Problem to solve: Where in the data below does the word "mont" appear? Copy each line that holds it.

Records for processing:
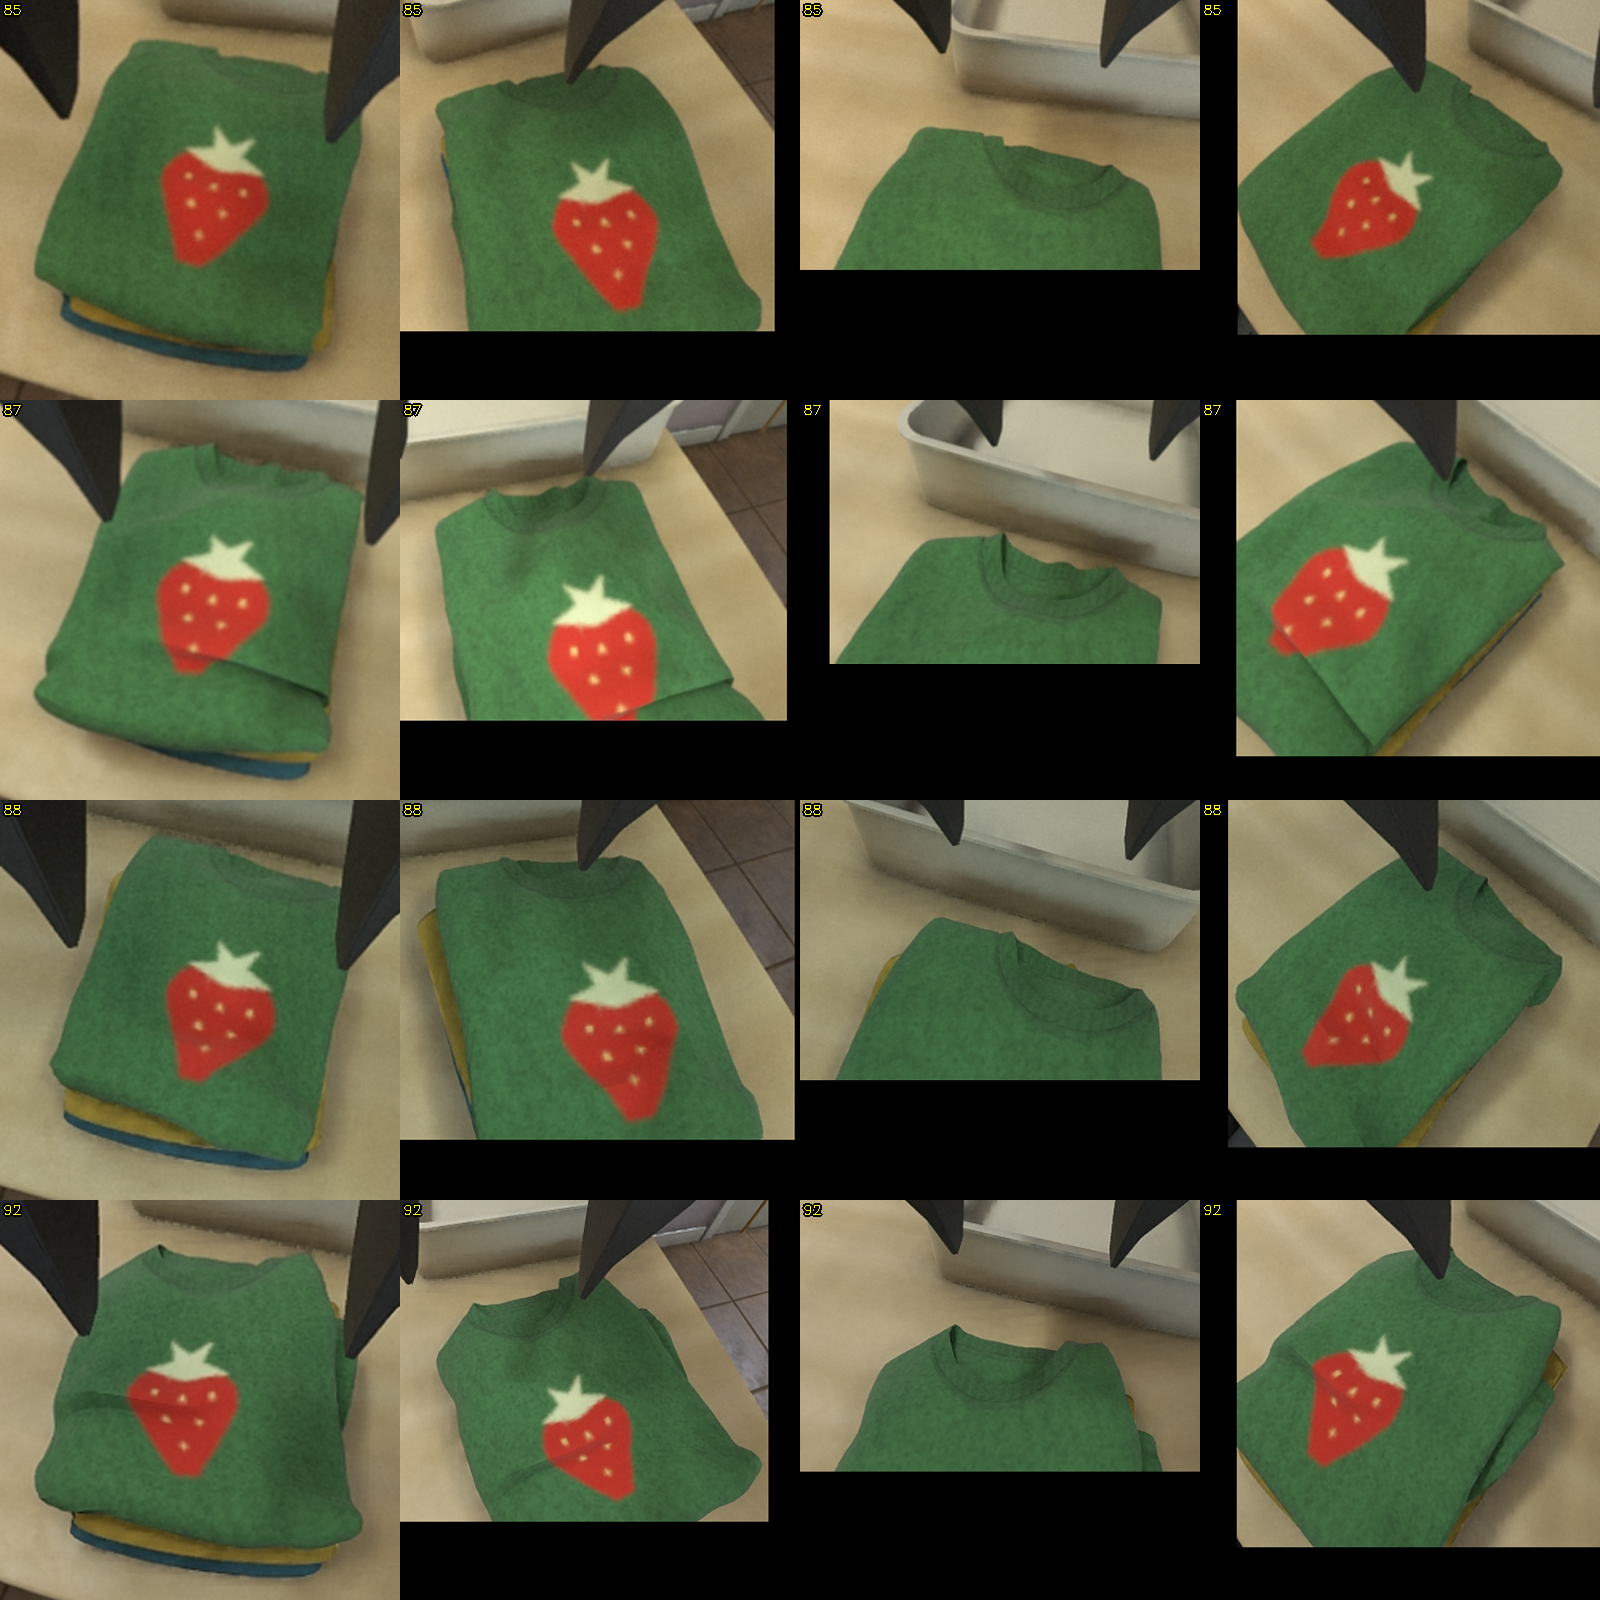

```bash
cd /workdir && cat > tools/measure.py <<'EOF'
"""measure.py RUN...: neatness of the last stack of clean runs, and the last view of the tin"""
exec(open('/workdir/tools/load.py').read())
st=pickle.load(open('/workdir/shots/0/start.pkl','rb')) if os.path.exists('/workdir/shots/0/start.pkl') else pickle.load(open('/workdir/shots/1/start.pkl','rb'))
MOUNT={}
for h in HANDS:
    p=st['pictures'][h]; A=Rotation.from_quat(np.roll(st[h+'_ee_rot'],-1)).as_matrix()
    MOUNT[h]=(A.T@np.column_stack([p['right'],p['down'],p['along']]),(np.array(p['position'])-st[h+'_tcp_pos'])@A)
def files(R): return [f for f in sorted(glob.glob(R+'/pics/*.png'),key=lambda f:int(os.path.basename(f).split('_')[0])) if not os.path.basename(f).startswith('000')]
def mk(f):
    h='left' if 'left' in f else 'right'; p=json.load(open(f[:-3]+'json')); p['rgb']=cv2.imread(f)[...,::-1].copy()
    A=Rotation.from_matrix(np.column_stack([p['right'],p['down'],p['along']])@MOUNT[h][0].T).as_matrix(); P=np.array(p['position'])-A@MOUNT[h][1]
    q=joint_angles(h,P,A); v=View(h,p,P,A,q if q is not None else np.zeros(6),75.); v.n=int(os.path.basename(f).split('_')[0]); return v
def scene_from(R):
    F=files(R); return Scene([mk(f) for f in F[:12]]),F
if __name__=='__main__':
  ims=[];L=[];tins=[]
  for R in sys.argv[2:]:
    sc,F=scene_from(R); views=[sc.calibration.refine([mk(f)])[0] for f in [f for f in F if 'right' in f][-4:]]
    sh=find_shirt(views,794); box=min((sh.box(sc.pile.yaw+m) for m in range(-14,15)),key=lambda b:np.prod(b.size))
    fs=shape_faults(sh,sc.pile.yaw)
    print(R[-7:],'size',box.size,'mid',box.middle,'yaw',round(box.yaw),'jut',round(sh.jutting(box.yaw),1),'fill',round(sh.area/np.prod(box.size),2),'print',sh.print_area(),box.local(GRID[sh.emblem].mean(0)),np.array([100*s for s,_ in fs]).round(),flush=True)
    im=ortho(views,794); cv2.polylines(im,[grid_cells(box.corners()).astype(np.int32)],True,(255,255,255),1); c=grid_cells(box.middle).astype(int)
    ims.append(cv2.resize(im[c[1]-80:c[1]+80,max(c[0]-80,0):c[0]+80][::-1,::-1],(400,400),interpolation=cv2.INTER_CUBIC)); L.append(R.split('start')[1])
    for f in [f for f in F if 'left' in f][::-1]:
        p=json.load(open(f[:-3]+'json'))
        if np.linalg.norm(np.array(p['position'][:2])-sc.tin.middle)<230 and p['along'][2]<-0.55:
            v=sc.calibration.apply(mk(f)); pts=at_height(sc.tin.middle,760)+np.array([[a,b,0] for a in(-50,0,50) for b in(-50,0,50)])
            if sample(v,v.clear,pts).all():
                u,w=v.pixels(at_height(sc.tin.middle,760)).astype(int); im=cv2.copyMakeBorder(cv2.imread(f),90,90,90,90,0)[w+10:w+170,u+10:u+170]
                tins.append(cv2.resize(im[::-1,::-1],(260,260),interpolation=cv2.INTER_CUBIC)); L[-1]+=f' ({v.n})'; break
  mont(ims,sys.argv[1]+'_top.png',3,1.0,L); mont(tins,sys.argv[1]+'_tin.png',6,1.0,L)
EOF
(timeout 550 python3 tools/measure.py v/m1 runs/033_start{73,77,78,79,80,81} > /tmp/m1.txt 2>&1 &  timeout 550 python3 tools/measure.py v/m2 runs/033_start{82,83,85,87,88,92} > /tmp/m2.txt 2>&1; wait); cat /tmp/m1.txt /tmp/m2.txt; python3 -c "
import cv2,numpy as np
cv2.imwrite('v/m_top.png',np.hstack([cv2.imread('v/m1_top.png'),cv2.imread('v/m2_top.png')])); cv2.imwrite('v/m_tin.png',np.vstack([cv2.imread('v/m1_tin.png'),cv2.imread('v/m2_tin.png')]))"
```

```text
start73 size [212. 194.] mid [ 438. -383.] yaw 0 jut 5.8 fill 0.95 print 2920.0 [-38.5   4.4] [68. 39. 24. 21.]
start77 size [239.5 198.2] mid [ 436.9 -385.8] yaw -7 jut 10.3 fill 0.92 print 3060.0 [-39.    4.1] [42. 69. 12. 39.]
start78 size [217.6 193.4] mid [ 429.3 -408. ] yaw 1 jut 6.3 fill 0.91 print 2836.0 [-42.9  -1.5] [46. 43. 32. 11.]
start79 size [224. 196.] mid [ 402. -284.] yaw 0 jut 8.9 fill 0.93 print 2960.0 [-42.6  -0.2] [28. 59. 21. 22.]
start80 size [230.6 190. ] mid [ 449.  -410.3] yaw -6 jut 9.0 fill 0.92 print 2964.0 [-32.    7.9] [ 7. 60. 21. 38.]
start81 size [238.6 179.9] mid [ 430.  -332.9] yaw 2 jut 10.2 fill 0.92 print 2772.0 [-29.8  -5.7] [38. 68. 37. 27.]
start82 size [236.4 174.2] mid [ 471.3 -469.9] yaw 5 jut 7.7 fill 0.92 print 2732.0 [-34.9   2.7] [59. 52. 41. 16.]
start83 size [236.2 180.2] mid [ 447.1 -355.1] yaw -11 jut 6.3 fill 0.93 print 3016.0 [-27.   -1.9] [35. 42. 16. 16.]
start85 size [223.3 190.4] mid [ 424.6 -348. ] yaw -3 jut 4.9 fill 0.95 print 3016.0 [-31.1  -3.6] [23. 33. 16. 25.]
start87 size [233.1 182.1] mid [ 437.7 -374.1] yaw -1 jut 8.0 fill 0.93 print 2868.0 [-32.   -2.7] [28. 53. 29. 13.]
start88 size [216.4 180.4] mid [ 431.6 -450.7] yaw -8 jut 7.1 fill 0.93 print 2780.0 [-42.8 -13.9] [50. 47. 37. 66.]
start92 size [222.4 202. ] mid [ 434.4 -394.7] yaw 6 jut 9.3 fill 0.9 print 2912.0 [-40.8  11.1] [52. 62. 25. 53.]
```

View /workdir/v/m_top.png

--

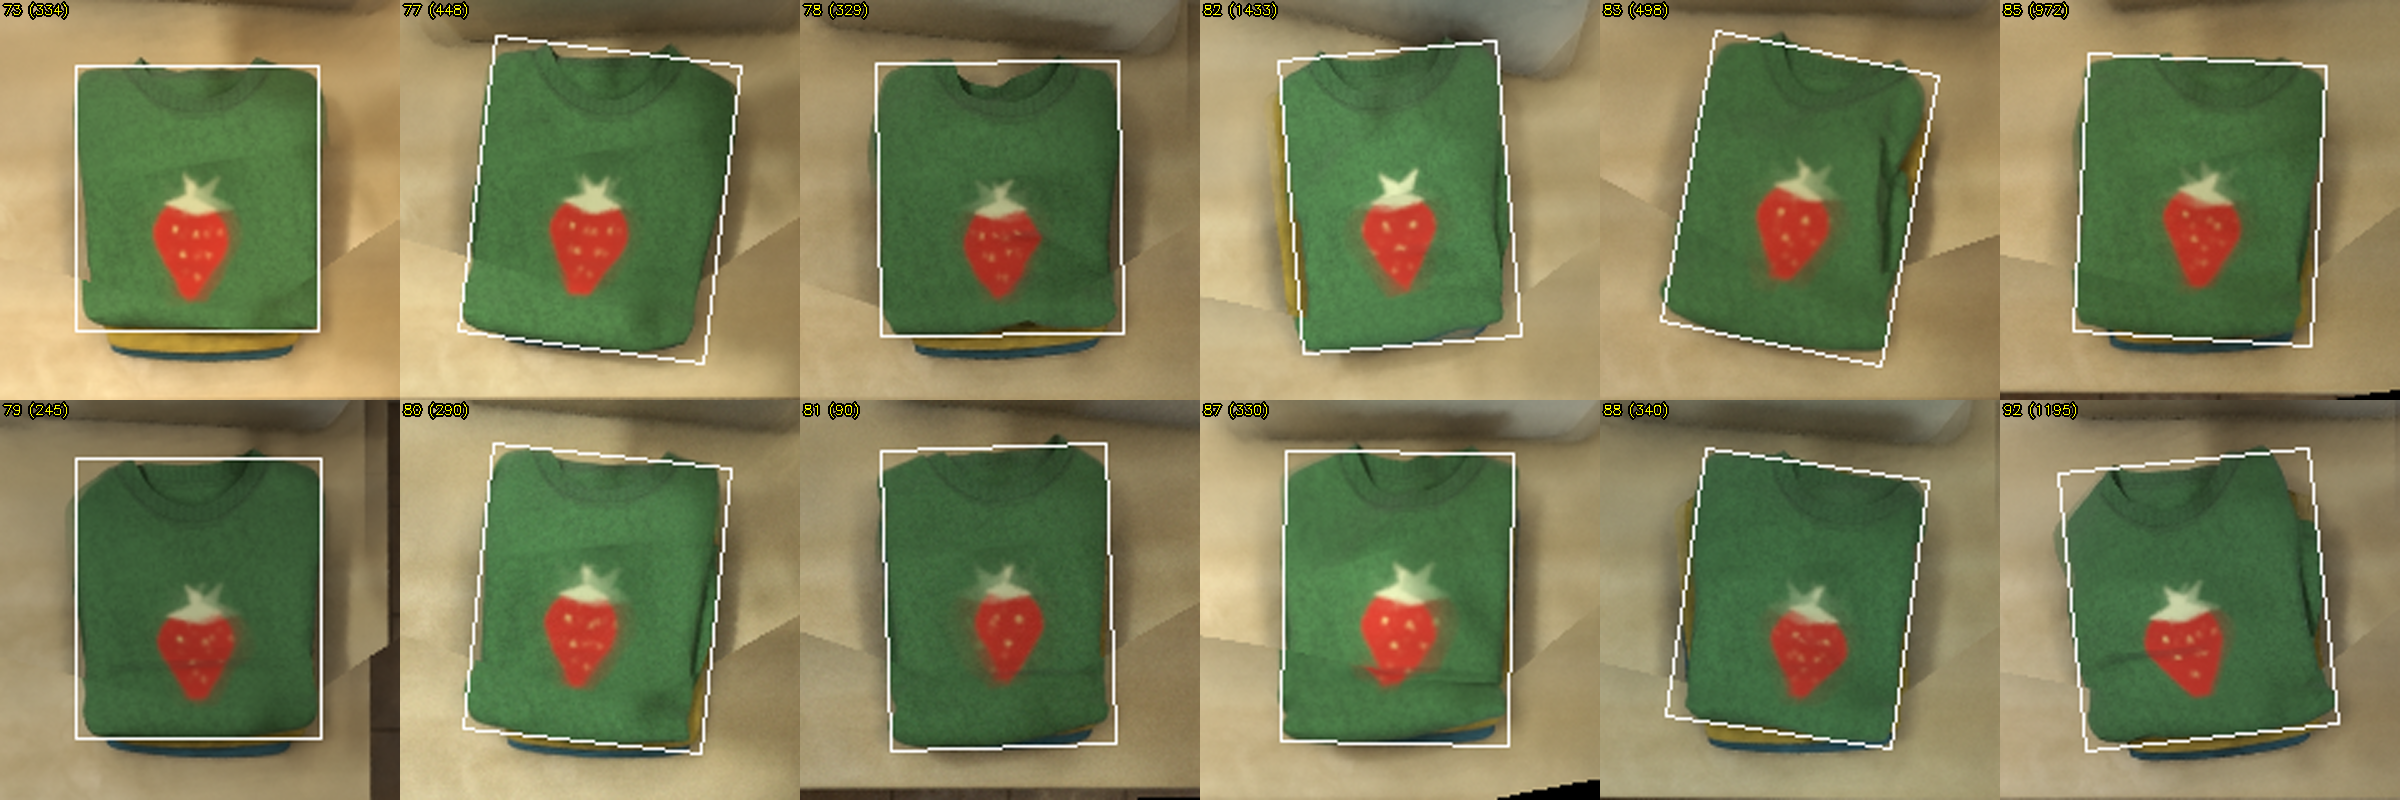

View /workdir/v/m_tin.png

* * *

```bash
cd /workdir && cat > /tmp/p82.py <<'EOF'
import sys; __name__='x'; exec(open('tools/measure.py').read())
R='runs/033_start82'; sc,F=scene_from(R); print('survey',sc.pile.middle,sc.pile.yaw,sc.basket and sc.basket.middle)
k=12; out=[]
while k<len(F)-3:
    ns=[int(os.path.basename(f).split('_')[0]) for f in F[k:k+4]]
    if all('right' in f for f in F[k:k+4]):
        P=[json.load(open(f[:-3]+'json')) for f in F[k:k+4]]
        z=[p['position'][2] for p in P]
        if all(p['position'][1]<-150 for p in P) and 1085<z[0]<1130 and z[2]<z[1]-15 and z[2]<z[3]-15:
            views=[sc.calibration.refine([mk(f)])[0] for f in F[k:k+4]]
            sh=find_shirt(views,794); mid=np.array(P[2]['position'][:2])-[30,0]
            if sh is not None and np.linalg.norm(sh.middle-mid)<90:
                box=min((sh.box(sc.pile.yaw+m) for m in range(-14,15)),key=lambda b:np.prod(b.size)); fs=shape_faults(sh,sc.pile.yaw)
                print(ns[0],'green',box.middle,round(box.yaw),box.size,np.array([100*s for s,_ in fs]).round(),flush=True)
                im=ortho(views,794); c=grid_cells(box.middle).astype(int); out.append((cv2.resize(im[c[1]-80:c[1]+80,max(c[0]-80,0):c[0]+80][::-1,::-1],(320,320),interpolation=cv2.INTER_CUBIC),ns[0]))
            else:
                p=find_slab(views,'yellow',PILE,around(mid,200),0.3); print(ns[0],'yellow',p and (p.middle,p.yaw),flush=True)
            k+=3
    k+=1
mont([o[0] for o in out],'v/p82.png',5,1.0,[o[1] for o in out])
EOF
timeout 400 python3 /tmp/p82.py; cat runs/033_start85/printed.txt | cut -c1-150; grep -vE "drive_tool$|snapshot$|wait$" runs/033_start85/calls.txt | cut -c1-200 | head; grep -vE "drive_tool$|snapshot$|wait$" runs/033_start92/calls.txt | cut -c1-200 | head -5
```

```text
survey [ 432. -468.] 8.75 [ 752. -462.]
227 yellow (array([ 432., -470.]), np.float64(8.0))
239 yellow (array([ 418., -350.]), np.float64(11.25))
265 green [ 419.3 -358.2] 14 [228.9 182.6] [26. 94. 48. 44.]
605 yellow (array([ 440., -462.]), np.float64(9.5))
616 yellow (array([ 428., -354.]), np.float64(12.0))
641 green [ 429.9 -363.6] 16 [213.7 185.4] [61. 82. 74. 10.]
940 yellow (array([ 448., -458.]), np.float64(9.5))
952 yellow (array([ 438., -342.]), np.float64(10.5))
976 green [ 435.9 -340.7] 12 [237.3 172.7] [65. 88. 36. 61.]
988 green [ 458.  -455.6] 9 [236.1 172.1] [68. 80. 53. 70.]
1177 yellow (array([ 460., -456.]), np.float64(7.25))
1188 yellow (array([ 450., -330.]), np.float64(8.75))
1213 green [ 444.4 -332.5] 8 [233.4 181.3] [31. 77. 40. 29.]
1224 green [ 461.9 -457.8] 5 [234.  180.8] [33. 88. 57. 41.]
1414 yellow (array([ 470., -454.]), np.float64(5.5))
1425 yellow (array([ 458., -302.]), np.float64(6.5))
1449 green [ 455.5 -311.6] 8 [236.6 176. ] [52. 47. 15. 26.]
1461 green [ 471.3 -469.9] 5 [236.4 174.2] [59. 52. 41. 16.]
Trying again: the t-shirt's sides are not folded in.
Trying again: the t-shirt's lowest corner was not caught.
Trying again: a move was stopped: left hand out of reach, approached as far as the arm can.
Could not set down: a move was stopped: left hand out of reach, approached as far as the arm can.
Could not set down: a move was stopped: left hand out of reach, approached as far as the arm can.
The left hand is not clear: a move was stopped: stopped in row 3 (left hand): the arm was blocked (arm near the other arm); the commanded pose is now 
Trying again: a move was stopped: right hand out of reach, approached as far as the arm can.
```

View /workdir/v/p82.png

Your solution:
  mont(ims,sys.argv[1]+'_top.png',3,1.0,L); mont(tins,sys.argv[1]+'_tin.png',6,1.0,L)
mont([o[0] for o in out],'v/p82.png',5,1.0,[o[1] for o in out])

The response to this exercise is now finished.